Nazir di Agra nacque nel 1740 a Delhi,[2] che abbandonò, insieme a sua madre e sua nonna, per trasferirsi ad Akbarabad nel 1758.[3]
Suo padre era Mohammad Farooq e sua madre era la figlia di Nawab Sultan Khan, il governatore del Forte rosso di Agra.[2][3]
Durante la sua carriera letteraria furono pubblicati seicento dei suoi ghazal, anche se è più conosciuto ed apprezzato per i suoi nazm, deve la sua popolarità a loro ed è considerato il "padre dei nazm".[2][3] Sono circa seimila i versi di Nazir sopravvissuti conservati e pubblicati attualmente.[3]
Nonostante fosse un poeta versatile, non fu mai legato a nessuna corte reale.[2]
Si tenne lontano dai maggiori centri della poesia urdu, dagli scrittori aristocratici e accademici, invece visse in mezzo alla gente comune, in mezzo agli umili e probabilmente per questo motivo il suo genio non è stato riconosciuto durante la sua vita,[2]ma espresse dei versi sinceri, immediati, talvolta rudi, crudi, intrisi di un caldo senso di umanità e di acuti elementi meditativi.[1]
Anche se Nazir non si può considerare un rivoluzionario da un punto di vista sociale, dimostrò di tenere in grande considerazione i valori dell'uguaglianza, delle sofferenze dei poveri, delle ingiustizie.[1]
Questi argomenti risultarono il comune denominatore di molti poemetti di Nazir, e soprattutto ne Il canto dell'uomo (Âdmînâma), nel quale viene descritta la società contemporanea, dal pubblico delle fiere e delle feste popolari, alle meretrici compassionate nella loro condizione morale, agli omosessuali, ai fumatori di hashish.[1]
Un altro tema fondamentale nelle opere di Nazir fu la tristezza per la caducità della vita umana, presente nei poemetti Il poema del commerciante di cereali (Bangiâra-nâma) e ne Il poema del cigno (Hans-nâma), dove sono evidenziate l'inevitabilità della morte e la precarietà delle ricchezze terrestri.[1]

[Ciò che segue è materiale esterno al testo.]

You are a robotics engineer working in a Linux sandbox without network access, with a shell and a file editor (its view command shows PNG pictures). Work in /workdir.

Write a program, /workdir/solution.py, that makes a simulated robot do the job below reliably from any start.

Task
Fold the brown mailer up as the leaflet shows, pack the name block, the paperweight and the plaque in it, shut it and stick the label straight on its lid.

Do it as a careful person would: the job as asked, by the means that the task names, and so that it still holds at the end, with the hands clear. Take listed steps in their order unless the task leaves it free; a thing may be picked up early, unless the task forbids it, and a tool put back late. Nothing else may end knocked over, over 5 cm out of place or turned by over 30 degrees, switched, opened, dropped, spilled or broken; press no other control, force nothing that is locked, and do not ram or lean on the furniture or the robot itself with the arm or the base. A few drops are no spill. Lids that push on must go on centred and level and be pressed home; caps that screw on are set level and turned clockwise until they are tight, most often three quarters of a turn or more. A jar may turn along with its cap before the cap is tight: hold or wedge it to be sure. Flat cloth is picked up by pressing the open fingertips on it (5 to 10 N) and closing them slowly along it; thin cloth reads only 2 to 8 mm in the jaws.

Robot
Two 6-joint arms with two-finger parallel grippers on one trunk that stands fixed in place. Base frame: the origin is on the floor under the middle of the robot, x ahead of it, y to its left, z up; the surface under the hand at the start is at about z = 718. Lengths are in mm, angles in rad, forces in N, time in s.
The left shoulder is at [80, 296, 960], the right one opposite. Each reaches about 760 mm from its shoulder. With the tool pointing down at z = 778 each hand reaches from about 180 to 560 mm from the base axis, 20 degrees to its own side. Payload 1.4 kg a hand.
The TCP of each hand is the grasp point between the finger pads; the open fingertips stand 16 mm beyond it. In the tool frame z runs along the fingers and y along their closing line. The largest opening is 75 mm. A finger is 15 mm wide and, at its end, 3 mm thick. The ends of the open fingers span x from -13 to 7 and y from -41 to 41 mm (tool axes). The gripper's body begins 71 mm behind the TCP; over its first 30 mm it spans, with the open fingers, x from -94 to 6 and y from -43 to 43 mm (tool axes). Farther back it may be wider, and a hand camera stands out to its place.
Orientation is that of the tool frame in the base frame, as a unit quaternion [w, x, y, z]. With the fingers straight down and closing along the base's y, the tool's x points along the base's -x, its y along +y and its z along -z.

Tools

Scrisse nazms riguardanti feste religiose e sociali, come Diwali, Holi, Eid, Shab-e-baraat, sui frutti, sugli animali e uccelli, sulle stagioni, sulle bellezze della natura, sui diversi aspetti della vita umana, come la povertà, le malattie e persino su oggetti inanimati, come la farina, le lenticchie, il cetriolo.[3]
Venne acclamato in seguito, grazie alla rivalutazione della critica letteraria,[1] come il poeta del popolo, a differenza di Mirza Ghalib che ha scritto su e per l'élite,[4] Nazir Akbarabadi ha scritto di eventi e personaggi ordinari, della difficile situazione della gente comune nel loro linguaggio quotidiano,[3] versi che hanno toccato il cuore sia dei musulmani sia degli indù.[4]
Il suo tesoro poetico è ancora disponibile e le sue poesie, come Cronaca di un nomade (Banjaranâma), Cronaca dell'uomo (Aadmi-nâma), sono tra le più lette a scuola e dagli ammiratori della poesia urdu.[2]